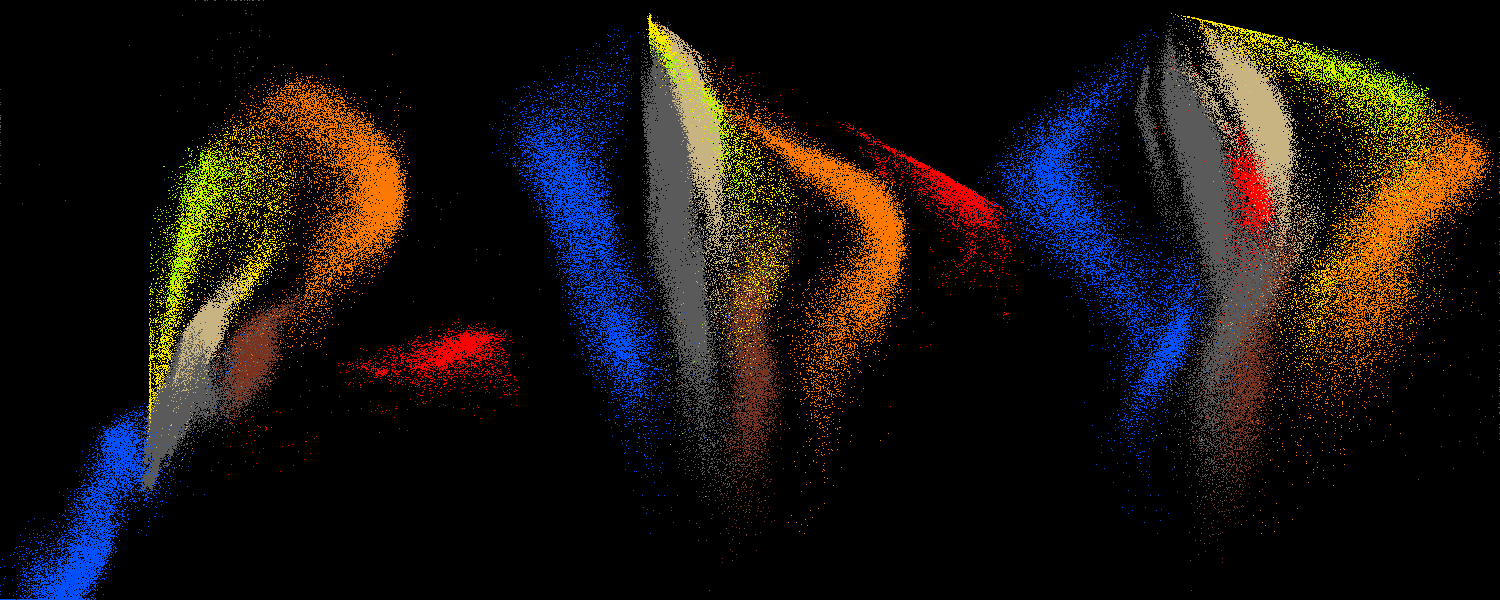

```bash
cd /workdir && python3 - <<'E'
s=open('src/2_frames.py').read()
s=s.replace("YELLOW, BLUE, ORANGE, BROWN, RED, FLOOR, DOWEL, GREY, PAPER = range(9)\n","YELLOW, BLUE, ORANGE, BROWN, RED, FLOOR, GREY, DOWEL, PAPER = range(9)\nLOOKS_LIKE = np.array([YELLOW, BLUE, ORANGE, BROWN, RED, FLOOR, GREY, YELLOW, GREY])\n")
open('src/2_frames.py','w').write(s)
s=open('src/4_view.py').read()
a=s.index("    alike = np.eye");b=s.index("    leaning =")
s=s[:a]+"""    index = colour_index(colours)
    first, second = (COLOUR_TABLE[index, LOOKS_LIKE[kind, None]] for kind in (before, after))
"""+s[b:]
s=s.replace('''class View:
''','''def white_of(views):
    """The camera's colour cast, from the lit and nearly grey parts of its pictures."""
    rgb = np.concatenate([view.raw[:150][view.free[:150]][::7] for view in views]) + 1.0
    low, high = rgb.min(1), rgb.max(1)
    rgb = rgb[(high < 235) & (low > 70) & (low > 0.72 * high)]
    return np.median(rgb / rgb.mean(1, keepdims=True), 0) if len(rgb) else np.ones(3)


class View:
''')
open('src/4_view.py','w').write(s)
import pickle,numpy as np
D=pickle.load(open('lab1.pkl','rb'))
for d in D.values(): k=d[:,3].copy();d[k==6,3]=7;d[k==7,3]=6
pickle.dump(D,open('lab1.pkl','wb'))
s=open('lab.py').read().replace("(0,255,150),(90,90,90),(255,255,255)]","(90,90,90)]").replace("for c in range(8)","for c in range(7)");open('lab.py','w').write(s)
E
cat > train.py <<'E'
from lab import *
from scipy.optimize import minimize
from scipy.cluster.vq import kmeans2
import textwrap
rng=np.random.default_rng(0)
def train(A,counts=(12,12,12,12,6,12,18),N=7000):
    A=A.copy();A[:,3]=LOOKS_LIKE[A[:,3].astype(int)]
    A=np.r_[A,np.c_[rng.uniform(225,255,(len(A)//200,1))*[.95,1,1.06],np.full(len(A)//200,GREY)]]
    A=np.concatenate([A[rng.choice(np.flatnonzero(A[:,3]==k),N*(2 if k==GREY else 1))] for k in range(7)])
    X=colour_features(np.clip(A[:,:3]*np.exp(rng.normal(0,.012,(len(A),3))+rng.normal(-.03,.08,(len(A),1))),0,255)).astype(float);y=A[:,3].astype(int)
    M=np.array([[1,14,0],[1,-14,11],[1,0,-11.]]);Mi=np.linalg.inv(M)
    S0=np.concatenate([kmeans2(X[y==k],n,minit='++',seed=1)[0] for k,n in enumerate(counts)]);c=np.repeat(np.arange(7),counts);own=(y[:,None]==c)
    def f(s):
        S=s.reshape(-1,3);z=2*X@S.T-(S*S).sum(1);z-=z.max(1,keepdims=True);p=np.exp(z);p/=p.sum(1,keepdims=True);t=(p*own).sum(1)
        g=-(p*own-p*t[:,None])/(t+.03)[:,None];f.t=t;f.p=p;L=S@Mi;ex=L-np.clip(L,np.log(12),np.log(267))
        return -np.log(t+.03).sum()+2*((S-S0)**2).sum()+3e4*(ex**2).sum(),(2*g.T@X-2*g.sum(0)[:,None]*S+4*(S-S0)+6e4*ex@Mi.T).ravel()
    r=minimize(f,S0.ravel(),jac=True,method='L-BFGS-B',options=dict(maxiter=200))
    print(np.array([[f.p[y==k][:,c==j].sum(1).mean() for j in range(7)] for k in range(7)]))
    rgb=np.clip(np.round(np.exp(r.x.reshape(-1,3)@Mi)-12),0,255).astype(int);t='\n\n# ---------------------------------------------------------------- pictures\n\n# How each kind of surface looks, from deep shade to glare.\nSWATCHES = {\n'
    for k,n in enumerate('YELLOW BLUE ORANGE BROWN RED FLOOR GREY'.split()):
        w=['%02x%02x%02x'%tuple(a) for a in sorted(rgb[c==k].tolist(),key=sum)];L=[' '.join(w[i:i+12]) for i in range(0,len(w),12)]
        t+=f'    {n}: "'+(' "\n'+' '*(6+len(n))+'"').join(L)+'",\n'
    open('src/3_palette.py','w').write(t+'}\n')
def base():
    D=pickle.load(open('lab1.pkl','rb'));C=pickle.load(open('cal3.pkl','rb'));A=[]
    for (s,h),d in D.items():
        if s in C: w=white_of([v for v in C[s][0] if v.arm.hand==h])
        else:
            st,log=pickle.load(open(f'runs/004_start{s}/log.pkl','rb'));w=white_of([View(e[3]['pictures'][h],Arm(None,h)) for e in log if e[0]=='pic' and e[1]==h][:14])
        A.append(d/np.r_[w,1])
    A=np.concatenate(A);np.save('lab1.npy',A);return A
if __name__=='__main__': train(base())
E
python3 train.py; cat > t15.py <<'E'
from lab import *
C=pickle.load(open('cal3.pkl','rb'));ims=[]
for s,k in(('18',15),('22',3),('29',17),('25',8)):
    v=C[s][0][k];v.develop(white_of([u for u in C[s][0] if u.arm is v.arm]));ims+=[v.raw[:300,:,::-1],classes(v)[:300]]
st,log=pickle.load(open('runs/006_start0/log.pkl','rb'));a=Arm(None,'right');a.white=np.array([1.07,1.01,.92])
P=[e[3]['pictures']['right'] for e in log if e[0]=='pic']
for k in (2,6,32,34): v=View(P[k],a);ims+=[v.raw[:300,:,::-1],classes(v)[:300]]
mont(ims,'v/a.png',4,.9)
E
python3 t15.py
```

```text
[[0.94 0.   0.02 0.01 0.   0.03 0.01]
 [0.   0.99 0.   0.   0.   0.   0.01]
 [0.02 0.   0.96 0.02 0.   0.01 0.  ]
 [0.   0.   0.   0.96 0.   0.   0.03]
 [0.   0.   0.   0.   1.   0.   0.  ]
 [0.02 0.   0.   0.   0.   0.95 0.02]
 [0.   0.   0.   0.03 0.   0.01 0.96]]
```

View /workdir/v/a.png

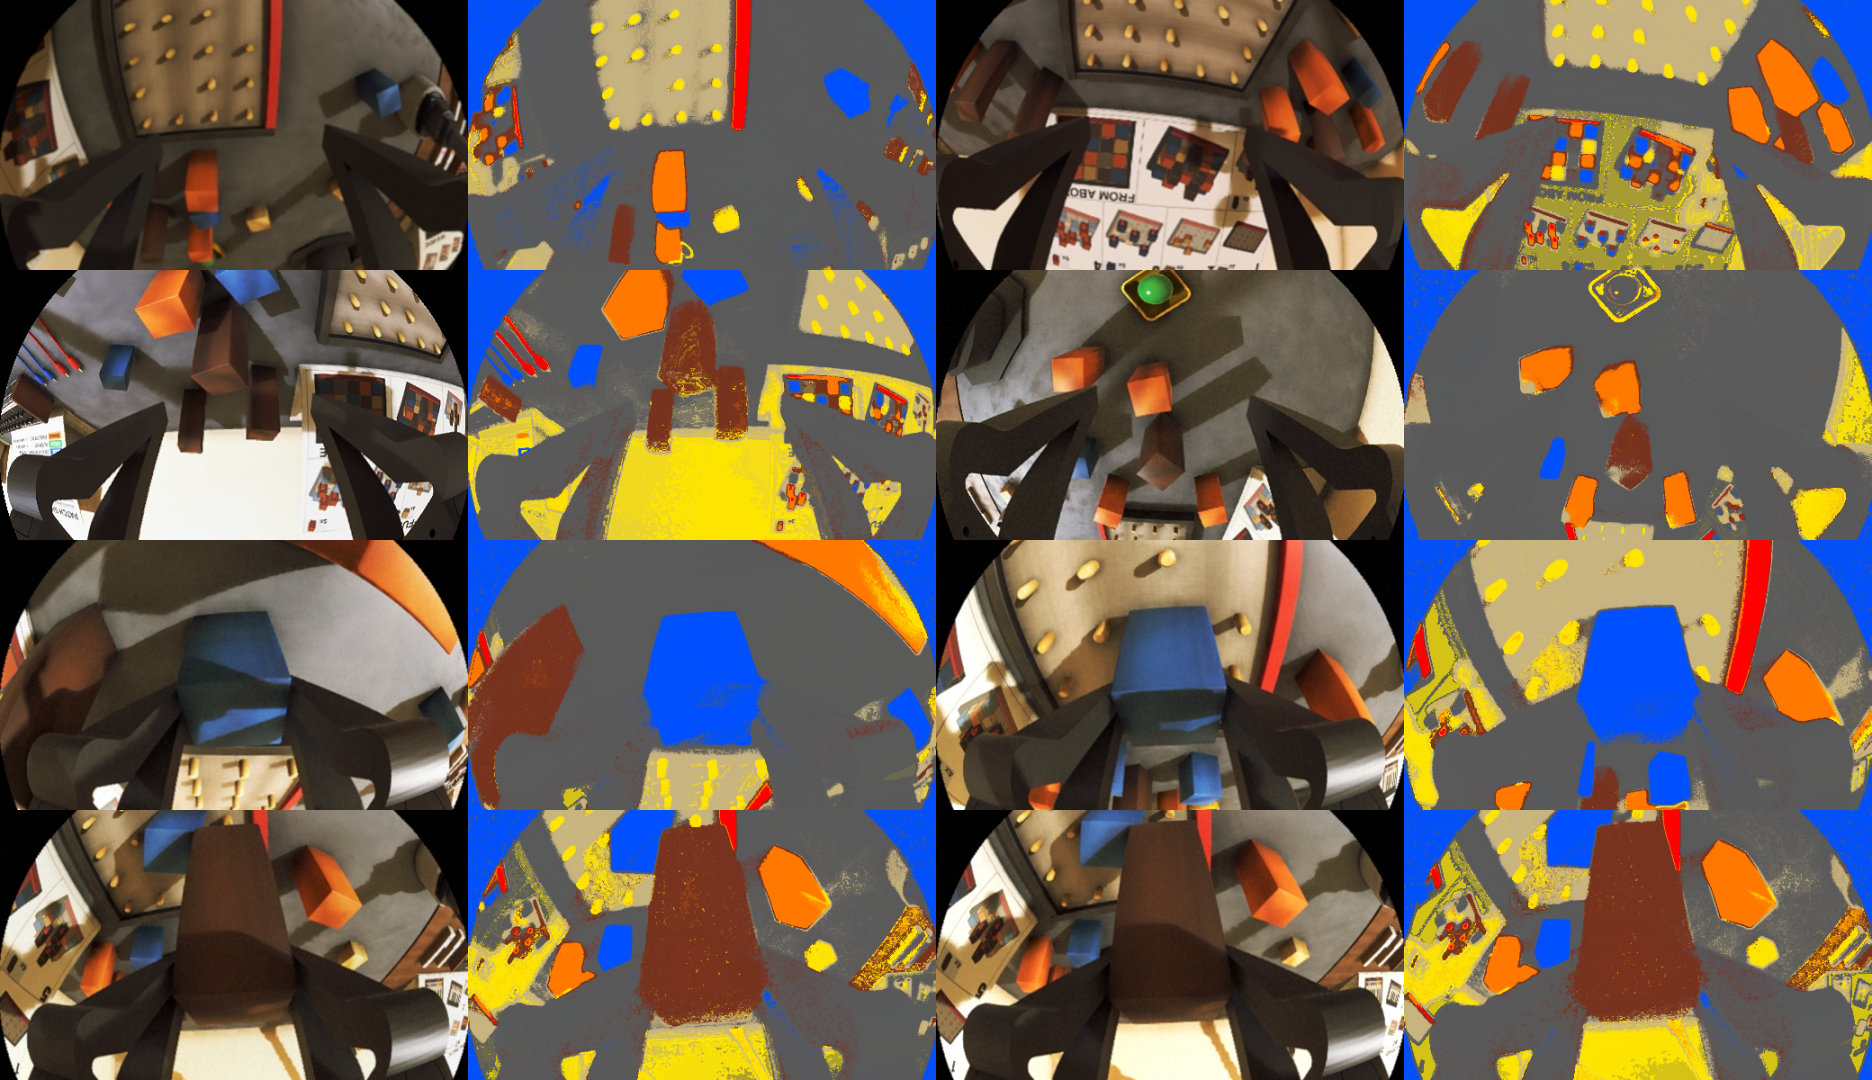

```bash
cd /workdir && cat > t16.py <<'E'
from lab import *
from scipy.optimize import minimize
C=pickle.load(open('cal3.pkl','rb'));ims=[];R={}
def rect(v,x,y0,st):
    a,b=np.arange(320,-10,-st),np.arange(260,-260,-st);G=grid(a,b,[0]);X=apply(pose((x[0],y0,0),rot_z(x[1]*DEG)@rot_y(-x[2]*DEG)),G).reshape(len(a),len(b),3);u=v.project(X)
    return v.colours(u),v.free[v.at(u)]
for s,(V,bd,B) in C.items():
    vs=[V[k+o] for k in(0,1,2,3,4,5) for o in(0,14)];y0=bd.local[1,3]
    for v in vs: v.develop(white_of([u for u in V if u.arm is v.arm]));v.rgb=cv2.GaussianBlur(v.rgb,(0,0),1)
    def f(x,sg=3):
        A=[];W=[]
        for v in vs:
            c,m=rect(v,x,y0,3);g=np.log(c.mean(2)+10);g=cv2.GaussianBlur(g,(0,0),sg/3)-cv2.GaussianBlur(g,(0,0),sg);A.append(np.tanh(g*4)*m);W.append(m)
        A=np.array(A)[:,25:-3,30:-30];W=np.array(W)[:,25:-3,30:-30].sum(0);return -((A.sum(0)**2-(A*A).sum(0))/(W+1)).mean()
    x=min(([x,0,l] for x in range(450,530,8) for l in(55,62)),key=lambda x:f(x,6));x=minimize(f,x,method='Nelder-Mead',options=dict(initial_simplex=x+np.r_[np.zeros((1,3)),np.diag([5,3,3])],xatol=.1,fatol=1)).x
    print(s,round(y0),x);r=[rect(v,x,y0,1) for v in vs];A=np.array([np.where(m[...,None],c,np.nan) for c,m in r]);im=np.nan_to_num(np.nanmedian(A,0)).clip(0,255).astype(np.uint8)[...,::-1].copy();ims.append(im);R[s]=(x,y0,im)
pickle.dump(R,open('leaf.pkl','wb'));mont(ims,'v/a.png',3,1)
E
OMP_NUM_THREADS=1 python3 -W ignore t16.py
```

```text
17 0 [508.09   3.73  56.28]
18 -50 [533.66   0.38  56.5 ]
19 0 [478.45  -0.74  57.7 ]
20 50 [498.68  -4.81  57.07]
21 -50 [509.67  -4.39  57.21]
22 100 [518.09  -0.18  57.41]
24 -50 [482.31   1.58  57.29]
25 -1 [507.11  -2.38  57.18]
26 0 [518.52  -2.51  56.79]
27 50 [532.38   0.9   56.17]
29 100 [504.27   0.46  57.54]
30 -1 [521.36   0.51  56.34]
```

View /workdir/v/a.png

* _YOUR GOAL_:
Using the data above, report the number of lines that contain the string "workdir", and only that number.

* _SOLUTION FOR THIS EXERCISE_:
4